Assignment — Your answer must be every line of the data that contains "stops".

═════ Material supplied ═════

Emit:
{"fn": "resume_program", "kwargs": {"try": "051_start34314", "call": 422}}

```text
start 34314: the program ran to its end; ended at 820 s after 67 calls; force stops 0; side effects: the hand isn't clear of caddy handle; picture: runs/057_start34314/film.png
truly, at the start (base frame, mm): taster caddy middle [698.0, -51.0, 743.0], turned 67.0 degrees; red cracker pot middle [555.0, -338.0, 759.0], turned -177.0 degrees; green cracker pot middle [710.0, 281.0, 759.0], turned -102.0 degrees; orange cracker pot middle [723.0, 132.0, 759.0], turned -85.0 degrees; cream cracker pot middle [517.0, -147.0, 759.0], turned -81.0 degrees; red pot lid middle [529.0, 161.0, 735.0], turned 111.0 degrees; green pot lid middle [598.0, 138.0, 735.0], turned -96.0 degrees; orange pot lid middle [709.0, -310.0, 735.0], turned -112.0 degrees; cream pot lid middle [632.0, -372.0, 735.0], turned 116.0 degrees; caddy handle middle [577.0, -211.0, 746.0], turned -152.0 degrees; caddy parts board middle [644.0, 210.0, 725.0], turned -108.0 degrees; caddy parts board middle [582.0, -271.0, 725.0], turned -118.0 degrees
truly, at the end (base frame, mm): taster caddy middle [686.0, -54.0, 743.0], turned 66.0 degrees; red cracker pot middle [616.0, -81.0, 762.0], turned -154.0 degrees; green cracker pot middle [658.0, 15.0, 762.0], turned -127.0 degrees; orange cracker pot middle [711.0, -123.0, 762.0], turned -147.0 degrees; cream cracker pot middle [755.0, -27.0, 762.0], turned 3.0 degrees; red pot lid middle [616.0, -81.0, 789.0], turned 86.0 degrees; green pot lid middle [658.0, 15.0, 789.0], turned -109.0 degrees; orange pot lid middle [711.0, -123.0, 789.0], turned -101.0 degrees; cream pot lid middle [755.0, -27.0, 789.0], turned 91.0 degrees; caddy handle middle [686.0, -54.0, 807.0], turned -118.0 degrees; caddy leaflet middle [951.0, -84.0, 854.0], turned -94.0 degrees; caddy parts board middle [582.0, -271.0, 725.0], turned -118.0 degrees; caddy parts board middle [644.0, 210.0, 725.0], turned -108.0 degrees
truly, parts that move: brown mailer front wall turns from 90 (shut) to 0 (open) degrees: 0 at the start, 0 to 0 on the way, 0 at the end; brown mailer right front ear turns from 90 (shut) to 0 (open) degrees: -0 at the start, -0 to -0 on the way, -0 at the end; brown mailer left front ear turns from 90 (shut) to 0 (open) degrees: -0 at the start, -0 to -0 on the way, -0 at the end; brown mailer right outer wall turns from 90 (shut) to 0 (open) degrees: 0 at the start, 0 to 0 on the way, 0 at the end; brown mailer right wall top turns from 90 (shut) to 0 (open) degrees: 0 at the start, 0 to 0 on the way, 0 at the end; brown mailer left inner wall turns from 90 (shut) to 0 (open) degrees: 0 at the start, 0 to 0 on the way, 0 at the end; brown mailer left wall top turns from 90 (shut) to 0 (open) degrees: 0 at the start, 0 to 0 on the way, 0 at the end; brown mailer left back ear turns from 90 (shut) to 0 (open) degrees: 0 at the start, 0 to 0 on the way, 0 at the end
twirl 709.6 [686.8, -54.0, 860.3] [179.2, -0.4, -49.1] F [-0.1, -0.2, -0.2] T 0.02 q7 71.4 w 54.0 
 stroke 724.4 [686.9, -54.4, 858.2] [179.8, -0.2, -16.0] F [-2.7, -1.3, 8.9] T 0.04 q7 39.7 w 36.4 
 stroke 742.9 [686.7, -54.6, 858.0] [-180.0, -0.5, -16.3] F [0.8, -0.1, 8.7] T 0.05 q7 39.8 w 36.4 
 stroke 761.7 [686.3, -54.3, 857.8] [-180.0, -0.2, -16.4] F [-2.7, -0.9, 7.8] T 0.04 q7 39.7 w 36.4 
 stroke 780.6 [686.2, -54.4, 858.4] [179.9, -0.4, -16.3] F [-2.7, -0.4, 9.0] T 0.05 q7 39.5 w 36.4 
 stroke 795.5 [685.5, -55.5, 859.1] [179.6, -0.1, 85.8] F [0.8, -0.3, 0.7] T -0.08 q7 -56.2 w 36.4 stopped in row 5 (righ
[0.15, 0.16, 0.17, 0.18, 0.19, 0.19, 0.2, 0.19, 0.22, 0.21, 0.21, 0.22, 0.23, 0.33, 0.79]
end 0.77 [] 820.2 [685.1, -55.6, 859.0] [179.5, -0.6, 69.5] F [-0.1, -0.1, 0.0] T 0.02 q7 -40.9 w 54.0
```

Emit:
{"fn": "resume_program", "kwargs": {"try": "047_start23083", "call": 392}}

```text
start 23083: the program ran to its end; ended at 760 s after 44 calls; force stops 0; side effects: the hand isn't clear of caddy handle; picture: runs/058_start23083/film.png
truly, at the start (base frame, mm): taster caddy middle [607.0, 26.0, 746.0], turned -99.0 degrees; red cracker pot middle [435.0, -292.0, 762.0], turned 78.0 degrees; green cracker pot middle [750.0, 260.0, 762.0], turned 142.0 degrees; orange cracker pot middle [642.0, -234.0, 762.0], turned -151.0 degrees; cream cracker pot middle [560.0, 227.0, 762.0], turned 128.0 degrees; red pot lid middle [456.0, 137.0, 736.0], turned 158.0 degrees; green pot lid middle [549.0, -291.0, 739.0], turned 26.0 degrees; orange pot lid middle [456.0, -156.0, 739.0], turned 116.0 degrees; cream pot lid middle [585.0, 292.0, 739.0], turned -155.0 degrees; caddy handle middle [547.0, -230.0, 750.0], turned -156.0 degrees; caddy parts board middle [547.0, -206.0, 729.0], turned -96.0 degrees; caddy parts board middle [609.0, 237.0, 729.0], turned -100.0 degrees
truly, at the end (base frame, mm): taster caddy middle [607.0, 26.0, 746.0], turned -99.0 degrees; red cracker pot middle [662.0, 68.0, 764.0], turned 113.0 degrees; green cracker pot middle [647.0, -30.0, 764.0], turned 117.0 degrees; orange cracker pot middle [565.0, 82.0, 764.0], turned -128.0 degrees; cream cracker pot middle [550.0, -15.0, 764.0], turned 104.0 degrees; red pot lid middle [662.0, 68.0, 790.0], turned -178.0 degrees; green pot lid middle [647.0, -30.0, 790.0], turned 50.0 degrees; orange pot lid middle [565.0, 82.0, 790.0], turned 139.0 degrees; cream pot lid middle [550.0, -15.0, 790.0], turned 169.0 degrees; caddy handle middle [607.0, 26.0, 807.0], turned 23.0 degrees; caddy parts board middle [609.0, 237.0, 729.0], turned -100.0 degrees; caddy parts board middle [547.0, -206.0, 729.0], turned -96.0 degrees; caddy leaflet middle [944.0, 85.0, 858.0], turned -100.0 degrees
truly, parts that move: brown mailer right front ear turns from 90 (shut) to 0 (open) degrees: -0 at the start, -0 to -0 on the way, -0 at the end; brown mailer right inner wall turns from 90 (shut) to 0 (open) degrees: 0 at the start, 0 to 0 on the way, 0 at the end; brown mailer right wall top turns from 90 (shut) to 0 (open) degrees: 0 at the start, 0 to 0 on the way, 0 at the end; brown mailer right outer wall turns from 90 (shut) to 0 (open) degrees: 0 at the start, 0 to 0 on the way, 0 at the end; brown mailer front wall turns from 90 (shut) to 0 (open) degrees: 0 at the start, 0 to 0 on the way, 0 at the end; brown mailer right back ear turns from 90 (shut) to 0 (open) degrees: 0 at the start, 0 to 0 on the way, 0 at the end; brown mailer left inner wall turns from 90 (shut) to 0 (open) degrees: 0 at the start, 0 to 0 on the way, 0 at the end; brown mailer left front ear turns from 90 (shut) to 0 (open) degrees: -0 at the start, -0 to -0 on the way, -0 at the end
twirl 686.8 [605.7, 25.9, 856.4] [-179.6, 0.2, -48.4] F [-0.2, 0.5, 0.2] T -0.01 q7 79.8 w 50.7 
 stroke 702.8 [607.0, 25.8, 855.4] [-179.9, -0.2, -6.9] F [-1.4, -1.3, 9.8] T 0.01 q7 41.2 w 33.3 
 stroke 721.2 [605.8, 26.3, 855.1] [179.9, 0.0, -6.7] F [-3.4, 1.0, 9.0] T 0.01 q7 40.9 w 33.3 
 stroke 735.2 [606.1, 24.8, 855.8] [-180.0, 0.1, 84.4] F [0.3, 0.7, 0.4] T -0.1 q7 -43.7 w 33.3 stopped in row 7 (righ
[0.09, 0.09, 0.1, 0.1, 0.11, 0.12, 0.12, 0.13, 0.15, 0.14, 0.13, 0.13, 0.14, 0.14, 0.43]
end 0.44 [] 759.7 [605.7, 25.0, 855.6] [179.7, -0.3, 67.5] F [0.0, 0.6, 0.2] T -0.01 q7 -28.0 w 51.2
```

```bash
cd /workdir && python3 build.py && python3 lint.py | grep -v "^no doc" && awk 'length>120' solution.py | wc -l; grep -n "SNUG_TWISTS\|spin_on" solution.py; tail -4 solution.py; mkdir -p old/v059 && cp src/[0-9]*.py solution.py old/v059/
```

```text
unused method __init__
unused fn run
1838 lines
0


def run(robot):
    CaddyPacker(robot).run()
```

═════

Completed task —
start 34314: the program ran to its end; ended at 820 s after 67 calls; force stops 0; side effects: the hand isn't clear of caddy handle; picture: runs/057_start34314/film.png
start 23083: the program ran to its end; ended at 760 s after 44 calls; force stops 0; side effects: the hand isn't clear of caddy handle; picture: runs/058_start23083/film.png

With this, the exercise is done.